His employment experience includes Institute electromechanics ASSU, Institute of electric machine industry, Division of Electric and Power engineering problems RAS, Electrophysics and Power engineering Institute RAS, Institute of Silicate Chemistry RAS.

Yu. Ph. Khozikov is a senior staff scientist associate of laboratory power and ecology of Institute of Silicate Chemistry RAS.

His special fields of interest include electromechanics, mathematical modeling of electromagnetic, thermal and mechanical problems.

Lubov Yu.

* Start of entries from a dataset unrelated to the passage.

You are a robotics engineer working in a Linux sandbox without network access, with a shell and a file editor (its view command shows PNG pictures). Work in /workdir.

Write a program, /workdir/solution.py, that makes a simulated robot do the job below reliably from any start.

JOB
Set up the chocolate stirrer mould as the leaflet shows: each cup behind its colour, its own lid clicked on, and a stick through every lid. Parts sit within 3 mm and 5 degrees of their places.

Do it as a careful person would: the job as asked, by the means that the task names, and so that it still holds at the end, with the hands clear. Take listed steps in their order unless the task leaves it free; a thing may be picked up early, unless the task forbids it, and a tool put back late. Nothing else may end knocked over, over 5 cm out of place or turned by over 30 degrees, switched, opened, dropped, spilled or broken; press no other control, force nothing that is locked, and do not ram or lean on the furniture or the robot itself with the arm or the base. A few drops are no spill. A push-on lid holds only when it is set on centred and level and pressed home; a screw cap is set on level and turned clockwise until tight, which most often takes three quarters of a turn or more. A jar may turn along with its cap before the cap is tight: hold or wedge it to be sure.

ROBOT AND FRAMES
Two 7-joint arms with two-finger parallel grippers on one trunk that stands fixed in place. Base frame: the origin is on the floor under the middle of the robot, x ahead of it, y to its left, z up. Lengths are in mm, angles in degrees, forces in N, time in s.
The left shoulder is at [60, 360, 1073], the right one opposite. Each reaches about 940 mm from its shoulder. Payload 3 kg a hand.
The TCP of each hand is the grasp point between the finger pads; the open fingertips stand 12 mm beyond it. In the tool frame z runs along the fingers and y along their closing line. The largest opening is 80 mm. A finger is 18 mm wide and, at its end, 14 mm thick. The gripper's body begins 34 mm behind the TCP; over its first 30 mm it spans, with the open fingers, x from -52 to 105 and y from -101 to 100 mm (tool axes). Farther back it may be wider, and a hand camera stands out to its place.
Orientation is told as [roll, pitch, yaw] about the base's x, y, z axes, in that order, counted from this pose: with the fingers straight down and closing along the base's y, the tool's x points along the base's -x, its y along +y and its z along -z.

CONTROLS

Shtainle was born in Leningrad in the Soviet Union on March 25, 1976. She graduated from Leningrad Polytechnic Institute.

Her employment experience includes Institute of electric machine industry, Division of Electric and Power engineering problems RAS, Electrophysics and Power engineering Institute RAS, Institute of Silicate Chemistry RAS.

Her special fields of interest include synchronous machines.

Anna A. Ponomareva was born in Shevchenko (Aktau) in Kazakhstan on October 23, 1985. She graduated from St. Petersburg Polytechnic University.

Her employment experience included Institute of Silicate Chemistry RAS. Her special fields of interest include synchronous machines.